Да. Свершилось. Сергей меня слышит. Я убедилась в этом. Он слышит меня на расстоянии. Мои призывы, мольбы, стоны и признания донеслись до него. Беспроводная связь налажена.
– Я стою под дверью. Может, откроешь мне? – запросто сказал Бобылев. Дескать, зашел на огонек. Шел мимо и зашел. А я чуть не грохнулась в обморок. Бобылев признавался в любви, стоя рядом со мной, рукой можно потрогать, а я думала, что он находится за тридевять земель. Борис Захарыч, наверное, с диктофоном мучается, устал пленки менять. Уже на палец километры наматывает. Я заметалась, не зная, что делать. Я голая, в полотенце, зареванная, опухшая, волосы стянуты в мокрый узел. Пока я приведу себя в порядок, Бобылев состарится. Станет седым как лунь. Что делать? Делать-то что, скажите, добрые люди! Я металась по квартире с прижатой к уху трубкой, а Бобылев ждал. Дышал рядом со мной. Жил. Волновался. Стоял за дверью. А я не верила. И одновременно верила. И не знала, что делать. Организм сработал за меня. Рука протянулась к защелке и повернула. Жест на уровне подсознания. Я метнулась в ванную вместе с телефонной трубкой, ощущая присутствие Бобылева. Он тоже не хотел разрывать связь. Я судорожно пыталась втиснуть тело в какую-нибудь упаковку. Руки застревали в одежде, трубка мешала, но в ней был Сергей. Я боялась потерять его. Я не переживу, если он исчезнет. Я сразу умру.

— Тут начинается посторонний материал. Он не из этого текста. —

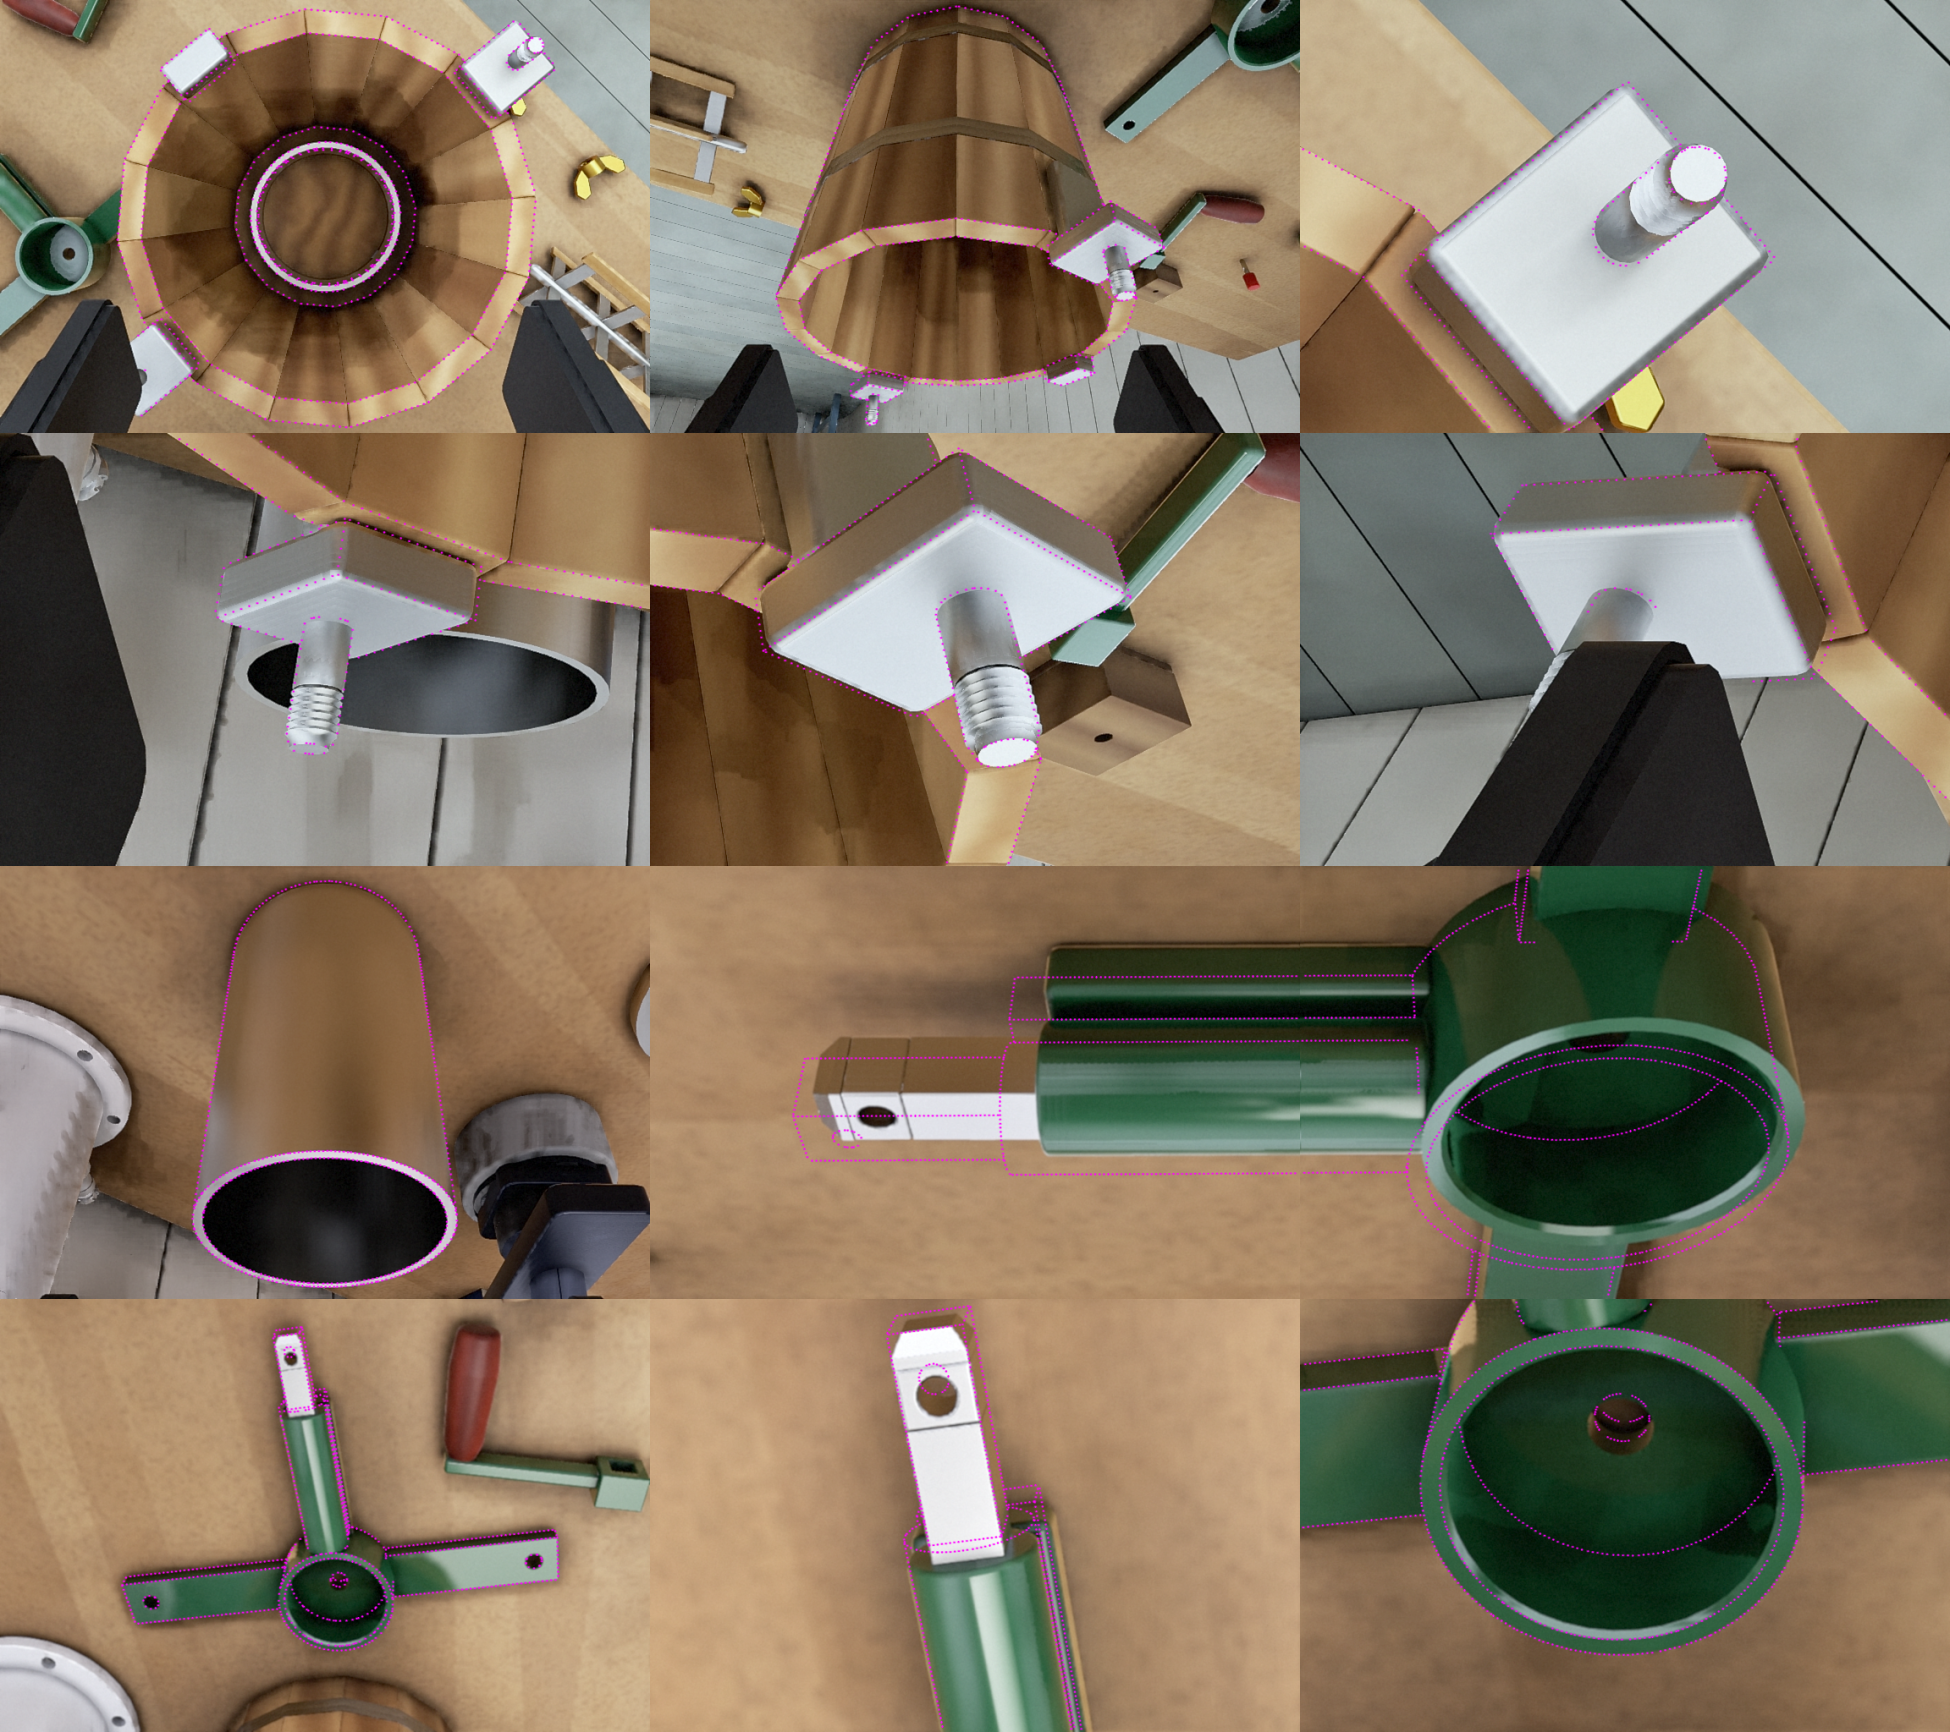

– Инесса, ты не волнуйся, – сказал Сергей, входя в ванную. Он говорил по телефону. Со мной. Я его видела. Чувствовала родной запах. Ощущала его силу. А голос слышала в телефонной трубке и наяву.
– Я не волнуюсь, нет, волнуюсь, – ответила я в трубку.
И мы обнялись. Одежда больше не понадобилась. Упаковка сорвана. Если долго стоять вдвоем, тесно прижавшись друг к другу, кажется, что жизнь остановилась. Больше ничего не будет. И никого не будет. На земле осталось только два человека. Всего лишь двое – мужчина и женщина. Мир замер. Земной шар споткнулся. Застрял на месте. Природа восторжествовала. Мужчина и женщина больше не воюют, не доказывают друг другу каждый свою правоту, не борются, не устраивают проверки. Не ругаются и не скандалят. Акт вселенского понимания между двумя людьми, бессловесного понимания, чувственного, почти родственного. Ради этого бог сотворил мир. Земной шар завис, раздумывая, стоит ли продолжать свой стремительный бег. Свершилось. Цель достигнута. Земной мир может уже закончить свое существование.
– Ты замерзла? – спросил Бобылев, закутывая меня во влажное полотенце. Нарушил затянувшееся молчание. А глобус покатился дальше. Ось крутится. Земля вертится. Жизнь налаживается.